Trump yönetiminin yeni tarifelerle küresel ticarette yeni bir dönemi başlattığını vurgulayan Ardıç, tedarik zincirlerinin bu süreçte yeniden şekillendiğine dikkat çekti. Türkiye’nin yüzde 10’luk gümrük tarifesi ile nispeten avantajlı konumda olduğuna işaret eden Ardıç, “ABD’nin Avrupa Birliği’ne yüzde 20, Çin’e yüzde 34 gümrük tarifesi uygulayacak olması ülkemiz için bir fırsat penceresi açabilir. ABD’li ithalatçılar, Çin veya Vietnam gibi yüksek tarifeli ülkeler yerine Türkiye’ye yönelebilir. Tekstil, otomotiv yan sanayii ve kimya gibi sektörlerde pazar payımızı artırma şansımız doğabilir” dedi.

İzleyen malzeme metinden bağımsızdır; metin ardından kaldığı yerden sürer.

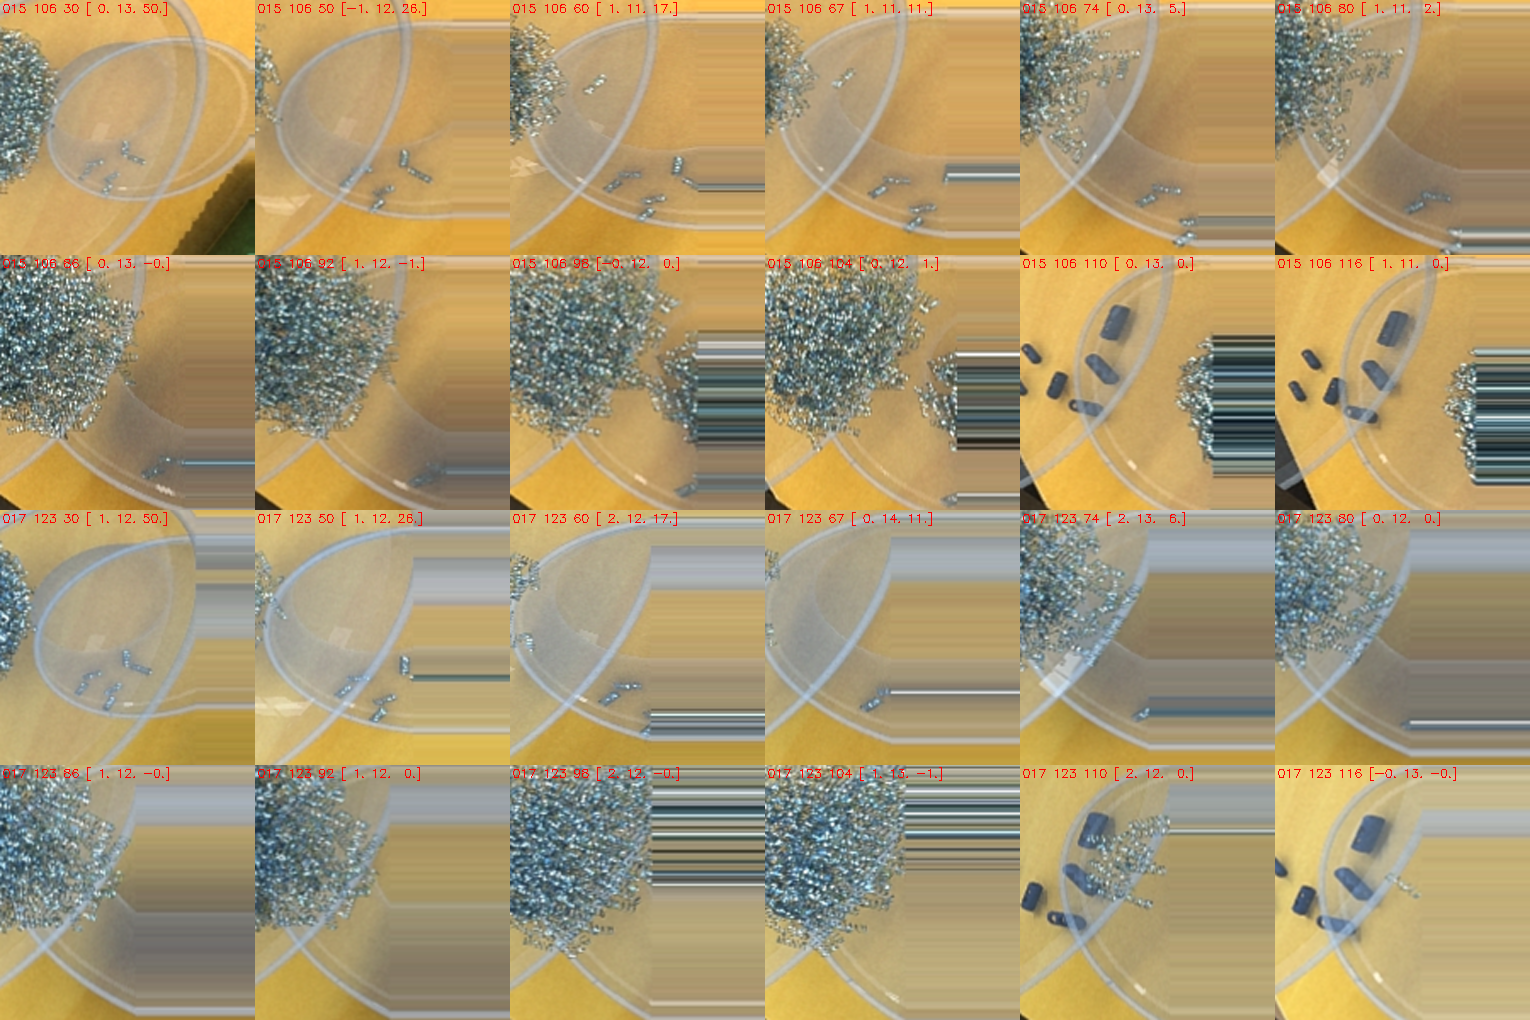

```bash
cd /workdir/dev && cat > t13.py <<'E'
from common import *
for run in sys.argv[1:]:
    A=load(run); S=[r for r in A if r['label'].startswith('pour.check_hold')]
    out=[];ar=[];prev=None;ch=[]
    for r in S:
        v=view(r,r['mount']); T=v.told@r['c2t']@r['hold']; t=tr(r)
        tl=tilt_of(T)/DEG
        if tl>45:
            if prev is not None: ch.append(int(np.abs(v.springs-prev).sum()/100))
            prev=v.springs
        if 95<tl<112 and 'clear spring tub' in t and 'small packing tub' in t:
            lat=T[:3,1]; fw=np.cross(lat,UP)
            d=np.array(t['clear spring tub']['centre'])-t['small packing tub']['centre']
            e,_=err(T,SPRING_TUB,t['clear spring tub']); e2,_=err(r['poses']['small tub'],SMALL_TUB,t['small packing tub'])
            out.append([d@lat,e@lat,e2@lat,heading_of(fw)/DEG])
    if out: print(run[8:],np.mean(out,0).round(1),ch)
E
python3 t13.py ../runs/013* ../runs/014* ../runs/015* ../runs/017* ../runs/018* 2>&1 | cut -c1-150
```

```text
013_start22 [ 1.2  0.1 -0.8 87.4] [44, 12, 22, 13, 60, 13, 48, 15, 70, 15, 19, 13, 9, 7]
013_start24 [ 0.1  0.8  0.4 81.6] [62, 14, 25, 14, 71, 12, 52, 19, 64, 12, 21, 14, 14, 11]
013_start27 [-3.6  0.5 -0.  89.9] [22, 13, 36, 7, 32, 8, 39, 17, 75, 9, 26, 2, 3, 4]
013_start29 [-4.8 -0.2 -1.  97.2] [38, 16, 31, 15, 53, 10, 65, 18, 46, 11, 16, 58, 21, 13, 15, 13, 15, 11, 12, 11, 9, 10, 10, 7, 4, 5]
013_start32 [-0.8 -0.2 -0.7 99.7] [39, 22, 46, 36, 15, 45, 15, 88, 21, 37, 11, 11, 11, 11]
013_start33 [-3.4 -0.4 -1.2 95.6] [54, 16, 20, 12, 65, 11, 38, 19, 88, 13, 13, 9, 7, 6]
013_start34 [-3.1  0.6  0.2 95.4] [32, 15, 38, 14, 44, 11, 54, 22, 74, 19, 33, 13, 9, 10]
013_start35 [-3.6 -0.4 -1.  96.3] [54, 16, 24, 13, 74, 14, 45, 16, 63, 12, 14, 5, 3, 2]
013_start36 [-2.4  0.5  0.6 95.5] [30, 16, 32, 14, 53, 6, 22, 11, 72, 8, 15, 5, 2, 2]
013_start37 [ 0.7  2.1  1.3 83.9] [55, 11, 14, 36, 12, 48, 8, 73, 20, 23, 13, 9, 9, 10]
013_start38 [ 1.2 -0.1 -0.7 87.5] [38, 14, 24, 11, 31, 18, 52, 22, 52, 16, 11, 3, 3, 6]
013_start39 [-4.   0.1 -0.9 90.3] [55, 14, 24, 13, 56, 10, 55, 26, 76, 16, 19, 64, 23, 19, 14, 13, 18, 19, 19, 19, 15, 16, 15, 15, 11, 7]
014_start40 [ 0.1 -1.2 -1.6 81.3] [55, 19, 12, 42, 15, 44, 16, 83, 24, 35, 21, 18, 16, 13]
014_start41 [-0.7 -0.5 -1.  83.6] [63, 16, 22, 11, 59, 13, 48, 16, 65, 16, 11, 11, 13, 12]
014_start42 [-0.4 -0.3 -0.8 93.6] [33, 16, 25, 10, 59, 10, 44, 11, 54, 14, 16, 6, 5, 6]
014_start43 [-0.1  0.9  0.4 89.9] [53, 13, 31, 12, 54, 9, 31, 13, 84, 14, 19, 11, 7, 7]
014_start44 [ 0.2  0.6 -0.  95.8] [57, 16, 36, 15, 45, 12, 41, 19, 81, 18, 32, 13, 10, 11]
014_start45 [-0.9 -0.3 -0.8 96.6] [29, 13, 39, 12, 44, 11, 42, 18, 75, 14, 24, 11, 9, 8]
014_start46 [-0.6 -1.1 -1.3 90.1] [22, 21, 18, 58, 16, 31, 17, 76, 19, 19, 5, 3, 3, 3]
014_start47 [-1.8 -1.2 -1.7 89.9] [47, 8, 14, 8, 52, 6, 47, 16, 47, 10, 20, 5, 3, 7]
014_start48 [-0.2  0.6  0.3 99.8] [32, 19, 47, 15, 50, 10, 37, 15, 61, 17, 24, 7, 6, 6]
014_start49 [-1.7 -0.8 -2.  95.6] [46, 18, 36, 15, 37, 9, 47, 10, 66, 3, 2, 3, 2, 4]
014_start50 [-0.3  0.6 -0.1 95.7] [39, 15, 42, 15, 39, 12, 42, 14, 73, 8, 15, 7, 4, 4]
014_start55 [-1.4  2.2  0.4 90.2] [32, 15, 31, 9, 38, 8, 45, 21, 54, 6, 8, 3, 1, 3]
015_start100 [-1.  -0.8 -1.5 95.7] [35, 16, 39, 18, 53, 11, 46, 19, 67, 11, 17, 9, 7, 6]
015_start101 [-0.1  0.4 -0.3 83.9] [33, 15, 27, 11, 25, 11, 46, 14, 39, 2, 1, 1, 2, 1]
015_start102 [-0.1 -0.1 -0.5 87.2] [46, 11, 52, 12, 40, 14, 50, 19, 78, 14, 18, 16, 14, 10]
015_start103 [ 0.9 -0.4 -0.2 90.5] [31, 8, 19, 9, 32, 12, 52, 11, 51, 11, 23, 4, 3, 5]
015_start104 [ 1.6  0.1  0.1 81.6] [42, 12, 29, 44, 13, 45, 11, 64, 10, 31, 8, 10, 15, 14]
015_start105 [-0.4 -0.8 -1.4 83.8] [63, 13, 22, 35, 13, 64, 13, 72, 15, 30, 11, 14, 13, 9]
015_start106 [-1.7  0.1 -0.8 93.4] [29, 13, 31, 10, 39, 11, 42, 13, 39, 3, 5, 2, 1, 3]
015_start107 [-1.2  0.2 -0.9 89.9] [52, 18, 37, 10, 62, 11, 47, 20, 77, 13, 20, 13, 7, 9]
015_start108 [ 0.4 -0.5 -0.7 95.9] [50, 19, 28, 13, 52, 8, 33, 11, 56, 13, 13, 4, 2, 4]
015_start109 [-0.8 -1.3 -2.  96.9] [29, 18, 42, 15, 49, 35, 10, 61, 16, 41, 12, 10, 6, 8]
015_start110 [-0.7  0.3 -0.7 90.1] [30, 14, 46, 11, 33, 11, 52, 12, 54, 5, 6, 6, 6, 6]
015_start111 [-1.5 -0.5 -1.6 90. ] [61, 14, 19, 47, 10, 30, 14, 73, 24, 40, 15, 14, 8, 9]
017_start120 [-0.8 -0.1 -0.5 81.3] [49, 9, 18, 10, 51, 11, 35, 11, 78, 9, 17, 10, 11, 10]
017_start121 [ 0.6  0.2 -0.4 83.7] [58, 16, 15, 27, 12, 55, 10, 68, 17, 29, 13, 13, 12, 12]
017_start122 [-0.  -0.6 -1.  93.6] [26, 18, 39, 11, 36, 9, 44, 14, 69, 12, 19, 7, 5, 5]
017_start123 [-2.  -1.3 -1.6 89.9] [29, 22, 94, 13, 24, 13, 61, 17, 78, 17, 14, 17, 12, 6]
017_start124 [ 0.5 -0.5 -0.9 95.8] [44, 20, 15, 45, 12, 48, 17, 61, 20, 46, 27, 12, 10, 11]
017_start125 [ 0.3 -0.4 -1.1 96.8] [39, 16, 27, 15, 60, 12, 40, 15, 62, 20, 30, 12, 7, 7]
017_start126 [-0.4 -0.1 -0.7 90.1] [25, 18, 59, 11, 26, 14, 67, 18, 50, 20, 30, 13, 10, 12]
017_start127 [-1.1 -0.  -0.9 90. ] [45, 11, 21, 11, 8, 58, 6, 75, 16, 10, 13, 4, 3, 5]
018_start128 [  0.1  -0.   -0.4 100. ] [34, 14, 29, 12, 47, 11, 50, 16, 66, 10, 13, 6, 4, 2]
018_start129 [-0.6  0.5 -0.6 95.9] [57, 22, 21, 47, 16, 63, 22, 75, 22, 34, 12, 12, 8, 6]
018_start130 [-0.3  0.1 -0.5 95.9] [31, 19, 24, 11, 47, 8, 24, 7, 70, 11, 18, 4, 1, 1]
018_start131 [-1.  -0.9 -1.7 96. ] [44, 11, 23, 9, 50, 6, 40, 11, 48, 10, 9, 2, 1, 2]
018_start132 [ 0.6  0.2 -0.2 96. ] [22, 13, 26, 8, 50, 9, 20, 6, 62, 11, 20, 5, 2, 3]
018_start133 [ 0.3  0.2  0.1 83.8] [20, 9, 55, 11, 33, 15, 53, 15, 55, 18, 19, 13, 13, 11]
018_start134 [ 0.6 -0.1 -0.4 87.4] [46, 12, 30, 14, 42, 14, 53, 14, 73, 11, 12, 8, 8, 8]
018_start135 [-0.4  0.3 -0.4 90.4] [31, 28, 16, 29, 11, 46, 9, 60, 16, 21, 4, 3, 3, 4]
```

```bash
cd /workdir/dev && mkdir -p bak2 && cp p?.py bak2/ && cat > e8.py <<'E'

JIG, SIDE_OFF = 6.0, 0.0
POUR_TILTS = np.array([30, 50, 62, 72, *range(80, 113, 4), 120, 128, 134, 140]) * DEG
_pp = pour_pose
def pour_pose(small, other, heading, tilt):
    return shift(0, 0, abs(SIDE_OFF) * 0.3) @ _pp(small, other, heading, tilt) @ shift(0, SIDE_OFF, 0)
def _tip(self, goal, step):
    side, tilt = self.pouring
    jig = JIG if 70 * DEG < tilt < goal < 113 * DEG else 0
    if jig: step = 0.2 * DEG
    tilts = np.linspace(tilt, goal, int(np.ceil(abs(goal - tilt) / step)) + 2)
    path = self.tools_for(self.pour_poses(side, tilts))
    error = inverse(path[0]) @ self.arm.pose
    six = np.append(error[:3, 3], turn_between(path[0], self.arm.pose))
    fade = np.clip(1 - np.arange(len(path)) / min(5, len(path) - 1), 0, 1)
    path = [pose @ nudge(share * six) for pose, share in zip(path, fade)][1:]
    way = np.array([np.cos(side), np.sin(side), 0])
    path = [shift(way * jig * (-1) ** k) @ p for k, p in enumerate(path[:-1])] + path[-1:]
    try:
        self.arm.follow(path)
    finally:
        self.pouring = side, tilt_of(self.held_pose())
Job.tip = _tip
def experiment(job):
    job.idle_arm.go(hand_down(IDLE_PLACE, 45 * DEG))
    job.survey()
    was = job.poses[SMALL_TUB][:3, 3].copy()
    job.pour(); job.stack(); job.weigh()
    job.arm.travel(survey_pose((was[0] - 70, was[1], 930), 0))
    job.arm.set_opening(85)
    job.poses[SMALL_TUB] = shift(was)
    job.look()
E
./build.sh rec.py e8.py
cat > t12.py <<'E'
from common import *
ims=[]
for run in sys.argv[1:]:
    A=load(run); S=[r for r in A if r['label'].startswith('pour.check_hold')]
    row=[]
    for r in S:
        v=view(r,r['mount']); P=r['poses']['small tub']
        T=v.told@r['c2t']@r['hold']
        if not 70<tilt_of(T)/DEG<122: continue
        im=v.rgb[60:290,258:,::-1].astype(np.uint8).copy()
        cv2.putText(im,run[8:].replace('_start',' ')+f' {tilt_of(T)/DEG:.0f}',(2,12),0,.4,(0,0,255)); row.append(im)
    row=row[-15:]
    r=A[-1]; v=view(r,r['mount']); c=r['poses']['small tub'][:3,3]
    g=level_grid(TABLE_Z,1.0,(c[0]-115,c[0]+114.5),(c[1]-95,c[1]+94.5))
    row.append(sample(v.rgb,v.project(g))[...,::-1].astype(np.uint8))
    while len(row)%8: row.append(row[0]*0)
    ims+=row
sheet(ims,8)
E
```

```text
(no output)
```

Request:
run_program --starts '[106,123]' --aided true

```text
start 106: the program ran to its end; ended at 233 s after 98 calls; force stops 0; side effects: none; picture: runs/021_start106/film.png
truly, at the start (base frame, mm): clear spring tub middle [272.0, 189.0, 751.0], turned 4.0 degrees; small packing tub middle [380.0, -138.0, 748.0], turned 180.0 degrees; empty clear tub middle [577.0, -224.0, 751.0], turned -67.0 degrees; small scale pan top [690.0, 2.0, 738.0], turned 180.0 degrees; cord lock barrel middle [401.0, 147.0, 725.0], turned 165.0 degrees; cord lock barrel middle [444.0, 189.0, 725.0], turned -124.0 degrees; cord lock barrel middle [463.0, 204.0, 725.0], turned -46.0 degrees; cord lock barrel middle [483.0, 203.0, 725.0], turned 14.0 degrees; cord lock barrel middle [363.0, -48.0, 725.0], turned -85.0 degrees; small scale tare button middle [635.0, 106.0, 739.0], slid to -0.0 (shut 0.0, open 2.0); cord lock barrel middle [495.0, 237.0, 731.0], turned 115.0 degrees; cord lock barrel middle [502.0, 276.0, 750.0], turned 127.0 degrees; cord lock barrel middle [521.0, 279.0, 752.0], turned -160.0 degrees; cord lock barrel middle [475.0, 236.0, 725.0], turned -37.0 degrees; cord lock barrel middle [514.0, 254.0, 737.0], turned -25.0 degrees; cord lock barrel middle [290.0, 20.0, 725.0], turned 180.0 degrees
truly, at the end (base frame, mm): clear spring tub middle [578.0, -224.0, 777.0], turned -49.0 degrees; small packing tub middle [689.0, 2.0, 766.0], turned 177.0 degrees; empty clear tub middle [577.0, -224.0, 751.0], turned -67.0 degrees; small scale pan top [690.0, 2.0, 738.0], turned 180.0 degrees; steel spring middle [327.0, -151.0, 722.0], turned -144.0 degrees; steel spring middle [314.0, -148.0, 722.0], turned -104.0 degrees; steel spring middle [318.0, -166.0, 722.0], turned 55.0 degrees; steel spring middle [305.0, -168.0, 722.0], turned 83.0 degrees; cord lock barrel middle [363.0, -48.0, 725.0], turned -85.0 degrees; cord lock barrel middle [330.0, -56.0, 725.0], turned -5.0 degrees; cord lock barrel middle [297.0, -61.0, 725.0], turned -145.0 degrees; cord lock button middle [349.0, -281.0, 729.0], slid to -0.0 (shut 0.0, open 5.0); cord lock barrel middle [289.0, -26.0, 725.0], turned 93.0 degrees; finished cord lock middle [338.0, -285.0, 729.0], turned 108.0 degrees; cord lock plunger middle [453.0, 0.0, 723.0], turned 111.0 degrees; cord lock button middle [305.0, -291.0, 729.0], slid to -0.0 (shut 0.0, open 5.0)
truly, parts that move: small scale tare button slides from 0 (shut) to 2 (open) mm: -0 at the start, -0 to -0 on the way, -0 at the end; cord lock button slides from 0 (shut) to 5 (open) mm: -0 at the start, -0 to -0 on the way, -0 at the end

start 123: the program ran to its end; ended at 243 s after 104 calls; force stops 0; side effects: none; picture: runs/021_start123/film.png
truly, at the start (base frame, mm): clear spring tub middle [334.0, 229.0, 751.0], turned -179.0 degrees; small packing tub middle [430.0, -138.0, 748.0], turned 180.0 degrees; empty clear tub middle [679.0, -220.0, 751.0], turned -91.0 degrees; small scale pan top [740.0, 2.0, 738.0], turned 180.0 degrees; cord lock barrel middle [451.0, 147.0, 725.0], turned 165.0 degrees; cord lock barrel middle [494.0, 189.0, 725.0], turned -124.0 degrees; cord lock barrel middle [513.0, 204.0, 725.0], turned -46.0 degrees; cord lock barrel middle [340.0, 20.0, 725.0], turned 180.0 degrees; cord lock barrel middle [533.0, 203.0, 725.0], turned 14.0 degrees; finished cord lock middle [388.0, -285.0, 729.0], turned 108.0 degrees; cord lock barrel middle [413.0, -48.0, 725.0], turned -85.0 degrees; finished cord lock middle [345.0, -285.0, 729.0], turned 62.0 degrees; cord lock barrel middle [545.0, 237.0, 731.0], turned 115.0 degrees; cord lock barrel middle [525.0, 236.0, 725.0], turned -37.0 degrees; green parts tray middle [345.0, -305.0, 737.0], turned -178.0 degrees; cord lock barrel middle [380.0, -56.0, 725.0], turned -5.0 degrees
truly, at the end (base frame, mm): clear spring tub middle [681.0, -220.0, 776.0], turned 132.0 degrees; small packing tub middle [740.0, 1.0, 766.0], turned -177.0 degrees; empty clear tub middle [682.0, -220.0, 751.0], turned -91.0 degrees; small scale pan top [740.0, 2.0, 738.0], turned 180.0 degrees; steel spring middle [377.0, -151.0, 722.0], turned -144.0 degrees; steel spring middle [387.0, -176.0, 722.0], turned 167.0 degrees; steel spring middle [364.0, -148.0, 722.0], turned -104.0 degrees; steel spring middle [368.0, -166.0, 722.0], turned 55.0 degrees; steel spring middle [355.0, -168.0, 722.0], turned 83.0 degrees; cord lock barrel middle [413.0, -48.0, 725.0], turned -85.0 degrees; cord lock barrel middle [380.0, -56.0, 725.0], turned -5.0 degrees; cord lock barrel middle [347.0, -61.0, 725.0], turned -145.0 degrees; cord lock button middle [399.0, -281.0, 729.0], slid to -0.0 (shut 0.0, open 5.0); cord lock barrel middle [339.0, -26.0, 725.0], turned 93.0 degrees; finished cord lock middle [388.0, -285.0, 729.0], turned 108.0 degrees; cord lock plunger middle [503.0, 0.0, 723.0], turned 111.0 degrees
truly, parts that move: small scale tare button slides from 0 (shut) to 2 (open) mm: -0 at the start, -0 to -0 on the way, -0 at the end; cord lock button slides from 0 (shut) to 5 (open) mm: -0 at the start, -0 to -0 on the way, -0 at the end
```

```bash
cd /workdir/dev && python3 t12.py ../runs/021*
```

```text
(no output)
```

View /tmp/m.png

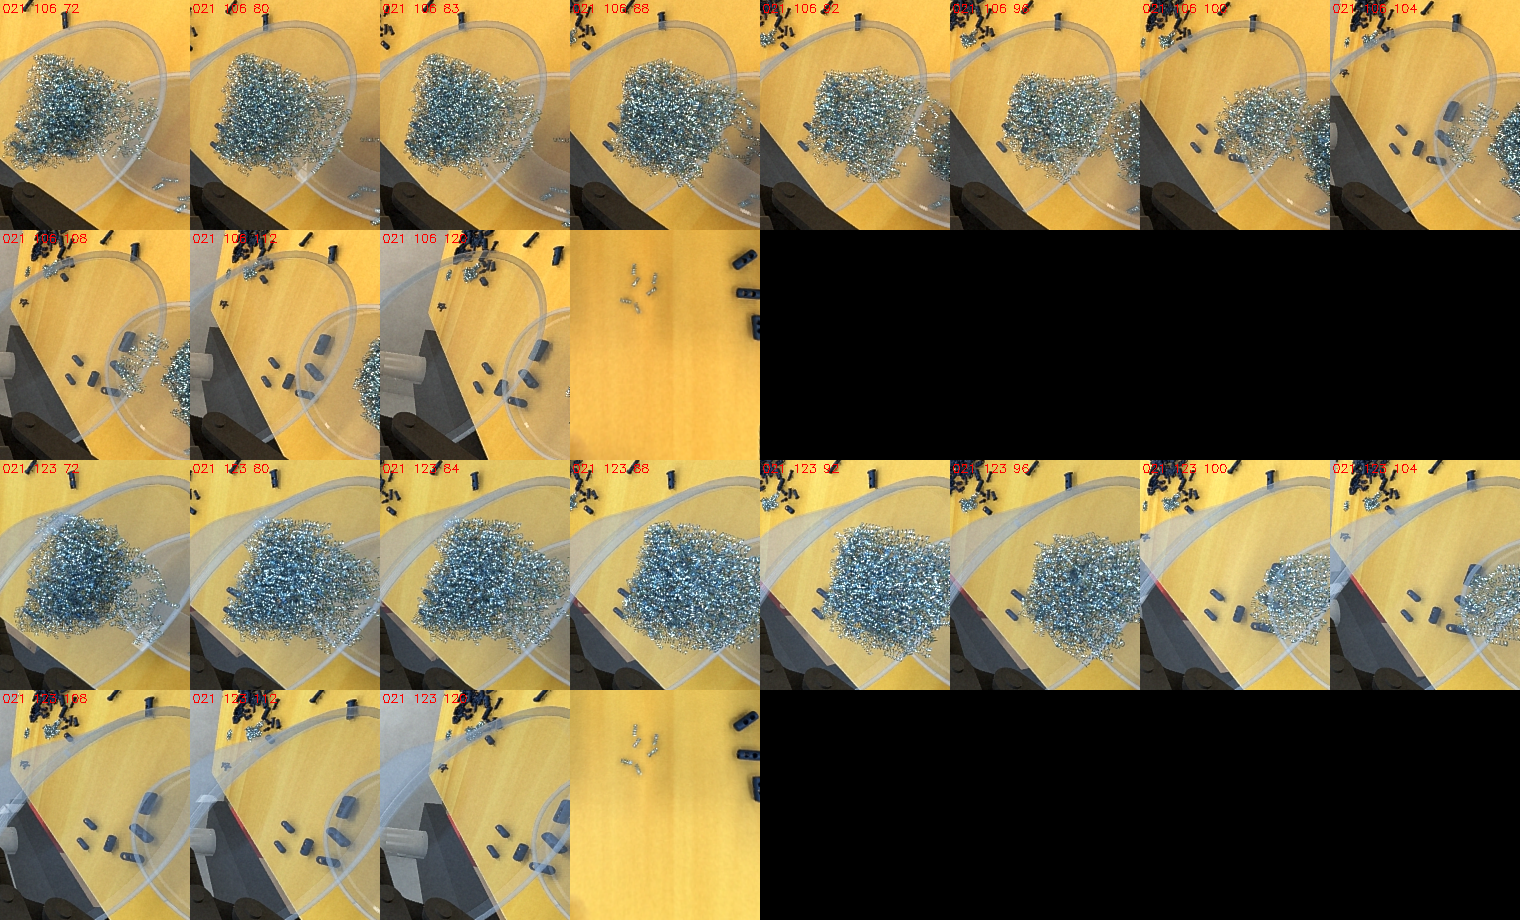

Ardıç, bu gelişmenin özellikle tekstil, otomotiv yan sanayii ve kimya gibi sektörlerde Türkiye’nin pazar payını artırması için bir zemin oluşturabileceğini belirterek, “Rekabet avantajı sağlayabileceğimiz sektörlere daha fazla yoğunlaşarak, ABD pazarında alternatif tedarikçi olarak konumumuzu güçlendirebiliriz” ifadelerini kullandı.
"ASYA'DAN YATIRIMLAR TÜRKİYE'YE KAYABİLİR"
ABD’nin Asya ülkelerine uygulayacağı yüksek tarifelerin, bu ülkelerdeki üretim ve yatırımların yön değiştirmesine neden olabileceğine dikkat çeken Ardıç, Türkiye’nin bu dönüşümden fayda sağlayabilecek ülkeler arasında olduğunu belirtti.
“Coğrafi konumumuz, genç ve dinamik iş gücümüz, güçlü sanayi altyapımız ve lojistik avantajlarımızla yeni yatırımları çekme potansiyelimizi iyi değerlendirmeliyiz.” diyen Ardıç, bu sürecin dikkatli yönetilmesi gerektiğinin de altını çizdi.
"AVRUPA PAZARINDA REKABET ARTABİLİR"
Öte yandan Ardıç, Asya ülkelerinin ABD’deki pazar kayıplarını telafi etmek için Avrupa gibi alternatif pazarlara yönelmesinin, Türk ihracatçıları için daha yoğun bir rekabet ortamı yaratabileceği uyarısında da bulundu. “Bu nedenle stratejik planlama ve sektör bazlı destek politikaları önem kazanıyor” şeklinde konuştu.